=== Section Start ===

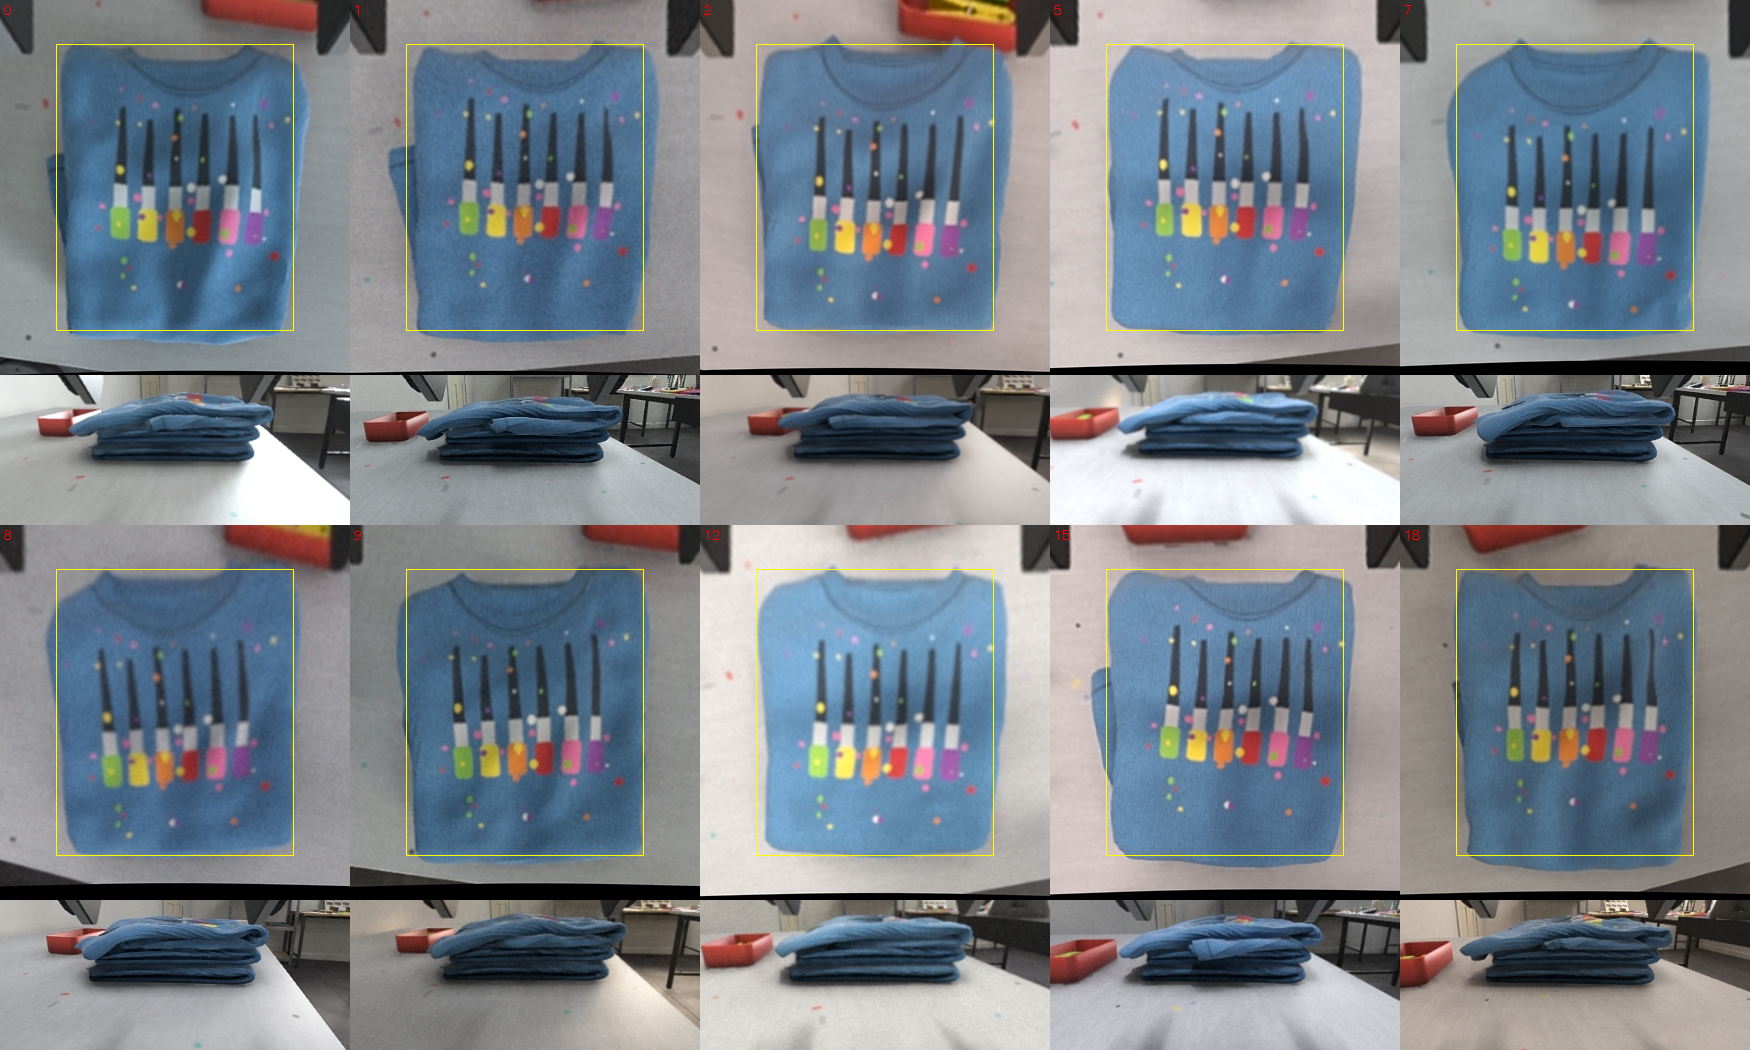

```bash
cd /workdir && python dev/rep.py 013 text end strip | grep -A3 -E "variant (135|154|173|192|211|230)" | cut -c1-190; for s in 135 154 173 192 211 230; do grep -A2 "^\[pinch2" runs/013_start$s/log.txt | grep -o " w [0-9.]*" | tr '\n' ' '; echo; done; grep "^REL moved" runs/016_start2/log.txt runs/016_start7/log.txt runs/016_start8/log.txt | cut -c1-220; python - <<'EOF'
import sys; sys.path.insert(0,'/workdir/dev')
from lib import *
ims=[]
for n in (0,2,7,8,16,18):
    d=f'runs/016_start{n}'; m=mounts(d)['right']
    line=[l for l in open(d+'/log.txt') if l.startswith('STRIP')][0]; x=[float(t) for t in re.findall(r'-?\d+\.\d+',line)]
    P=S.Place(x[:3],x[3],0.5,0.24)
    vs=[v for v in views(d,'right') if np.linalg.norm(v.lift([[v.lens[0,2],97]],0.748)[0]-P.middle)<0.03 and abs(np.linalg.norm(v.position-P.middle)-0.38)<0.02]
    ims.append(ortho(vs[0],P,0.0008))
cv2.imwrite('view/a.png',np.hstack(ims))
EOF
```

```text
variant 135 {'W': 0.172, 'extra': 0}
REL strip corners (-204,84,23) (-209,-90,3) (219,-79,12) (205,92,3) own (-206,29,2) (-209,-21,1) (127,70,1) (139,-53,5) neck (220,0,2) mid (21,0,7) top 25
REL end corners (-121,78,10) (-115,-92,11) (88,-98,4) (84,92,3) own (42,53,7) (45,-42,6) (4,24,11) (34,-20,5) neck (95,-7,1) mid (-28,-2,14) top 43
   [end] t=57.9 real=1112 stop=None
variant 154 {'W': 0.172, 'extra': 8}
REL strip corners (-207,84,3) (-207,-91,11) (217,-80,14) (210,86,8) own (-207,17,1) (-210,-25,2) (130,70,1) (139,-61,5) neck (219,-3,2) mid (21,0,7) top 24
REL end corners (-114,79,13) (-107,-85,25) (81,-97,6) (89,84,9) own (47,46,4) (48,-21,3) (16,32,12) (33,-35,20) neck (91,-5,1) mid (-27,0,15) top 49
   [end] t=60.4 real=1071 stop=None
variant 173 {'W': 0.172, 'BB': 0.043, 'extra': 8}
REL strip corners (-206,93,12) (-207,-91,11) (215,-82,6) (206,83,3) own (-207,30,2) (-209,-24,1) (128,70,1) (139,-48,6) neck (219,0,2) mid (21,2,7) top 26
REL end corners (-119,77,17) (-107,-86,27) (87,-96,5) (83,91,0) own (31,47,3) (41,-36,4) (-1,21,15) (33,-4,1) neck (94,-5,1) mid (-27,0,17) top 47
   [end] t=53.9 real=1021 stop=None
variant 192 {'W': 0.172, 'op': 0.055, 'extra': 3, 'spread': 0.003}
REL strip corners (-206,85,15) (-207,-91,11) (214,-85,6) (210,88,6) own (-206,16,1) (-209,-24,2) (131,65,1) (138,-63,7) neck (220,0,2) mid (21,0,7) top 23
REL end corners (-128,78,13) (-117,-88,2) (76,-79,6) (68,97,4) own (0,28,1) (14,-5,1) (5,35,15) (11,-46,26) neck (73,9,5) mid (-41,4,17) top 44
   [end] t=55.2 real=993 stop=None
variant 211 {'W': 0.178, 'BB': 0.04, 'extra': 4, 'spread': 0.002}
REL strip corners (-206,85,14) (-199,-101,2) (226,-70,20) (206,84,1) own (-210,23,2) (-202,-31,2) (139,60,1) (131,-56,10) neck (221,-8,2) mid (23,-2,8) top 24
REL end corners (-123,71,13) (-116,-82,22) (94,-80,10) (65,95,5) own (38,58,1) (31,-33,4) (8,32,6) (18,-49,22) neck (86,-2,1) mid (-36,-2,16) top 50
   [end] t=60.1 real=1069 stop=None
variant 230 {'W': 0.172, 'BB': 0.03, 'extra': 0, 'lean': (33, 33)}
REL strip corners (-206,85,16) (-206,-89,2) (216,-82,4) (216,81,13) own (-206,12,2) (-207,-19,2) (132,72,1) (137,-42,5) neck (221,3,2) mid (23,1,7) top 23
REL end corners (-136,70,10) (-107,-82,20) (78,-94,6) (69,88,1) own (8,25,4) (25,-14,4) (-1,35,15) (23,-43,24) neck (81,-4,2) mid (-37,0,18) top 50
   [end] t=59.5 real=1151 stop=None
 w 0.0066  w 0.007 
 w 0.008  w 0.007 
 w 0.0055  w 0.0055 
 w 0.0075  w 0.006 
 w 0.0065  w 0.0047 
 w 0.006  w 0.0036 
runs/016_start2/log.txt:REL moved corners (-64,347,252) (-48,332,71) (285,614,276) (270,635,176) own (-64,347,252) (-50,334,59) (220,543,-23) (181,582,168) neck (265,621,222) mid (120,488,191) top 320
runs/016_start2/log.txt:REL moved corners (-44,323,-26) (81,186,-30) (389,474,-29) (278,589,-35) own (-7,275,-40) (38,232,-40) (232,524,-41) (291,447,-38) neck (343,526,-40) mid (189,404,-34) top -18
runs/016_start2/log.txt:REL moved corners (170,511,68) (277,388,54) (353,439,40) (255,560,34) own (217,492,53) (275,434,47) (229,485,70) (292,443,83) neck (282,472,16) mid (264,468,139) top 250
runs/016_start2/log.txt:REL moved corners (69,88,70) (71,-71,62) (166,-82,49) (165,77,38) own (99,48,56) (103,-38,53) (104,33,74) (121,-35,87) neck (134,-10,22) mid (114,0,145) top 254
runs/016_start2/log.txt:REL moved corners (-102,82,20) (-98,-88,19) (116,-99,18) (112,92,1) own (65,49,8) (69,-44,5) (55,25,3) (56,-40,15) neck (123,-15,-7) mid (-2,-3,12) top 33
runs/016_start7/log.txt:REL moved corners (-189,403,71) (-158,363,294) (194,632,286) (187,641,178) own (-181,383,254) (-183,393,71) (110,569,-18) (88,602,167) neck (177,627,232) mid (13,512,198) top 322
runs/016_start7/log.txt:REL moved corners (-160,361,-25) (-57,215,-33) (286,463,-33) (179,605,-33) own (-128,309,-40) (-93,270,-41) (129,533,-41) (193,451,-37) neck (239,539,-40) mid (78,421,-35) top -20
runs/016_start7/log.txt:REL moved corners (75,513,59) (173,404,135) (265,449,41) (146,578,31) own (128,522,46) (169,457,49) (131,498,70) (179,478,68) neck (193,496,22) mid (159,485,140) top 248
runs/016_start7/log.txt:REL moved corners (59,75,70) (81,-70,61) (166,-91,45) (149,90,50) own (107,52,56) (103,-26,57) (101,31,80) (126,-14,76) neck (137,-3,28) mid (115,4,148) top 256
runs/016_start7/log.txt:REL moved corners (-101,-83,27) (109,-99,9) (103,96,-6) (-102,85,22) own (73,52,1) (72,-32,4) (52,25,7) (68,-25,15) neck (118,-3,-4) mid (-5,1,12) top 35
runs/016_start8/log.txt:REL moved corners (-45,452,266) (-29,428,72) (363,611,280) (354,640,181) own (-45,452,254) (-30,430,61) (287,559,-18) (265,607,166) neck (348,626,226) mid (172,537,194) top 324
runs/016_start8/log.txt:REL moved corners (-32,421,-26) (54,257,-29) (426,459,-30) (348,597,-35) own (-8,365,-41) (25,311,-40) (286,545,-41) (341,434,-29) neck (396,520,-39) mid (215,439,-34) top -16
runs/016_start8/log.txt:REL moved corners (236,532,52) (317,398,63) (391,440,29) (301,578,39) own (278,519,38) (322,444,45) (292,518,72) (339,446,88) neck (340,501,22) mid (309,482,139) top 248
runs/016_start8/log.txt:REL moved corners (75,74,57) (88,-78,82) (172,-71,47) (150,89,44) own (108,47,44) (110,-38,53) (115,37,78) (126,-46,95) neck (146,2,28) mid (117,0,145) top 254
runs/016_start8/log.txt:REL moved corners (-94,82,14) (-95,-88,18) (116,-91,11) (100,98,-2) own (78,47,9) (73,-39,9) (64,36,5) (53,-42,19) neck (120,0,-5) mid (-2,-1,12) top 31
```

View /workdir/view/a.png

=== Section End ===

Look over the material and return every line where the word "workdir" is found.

cd /workdir && python dev/rep.py 013 text end strip | grep -A3 -E "variant (135|154|173|192|211|230)" | cut -c1-190; for s in 135 154 173 192 211 230; do grep -A2 "^\[pinch2" runs/013_start$s/log.txt | grep -o " w [0-9.]*" | tr '\n' ' '; echo; done; grep "^REL moved" runs/016_start2/log.txt runs/016_start7/log.txt runs/016_start8/log.txt | cut -c1-220; python - <<'EOF'
import sys; sys.path.insert(0,'/workdir/dev')
View /workdir/view/a.png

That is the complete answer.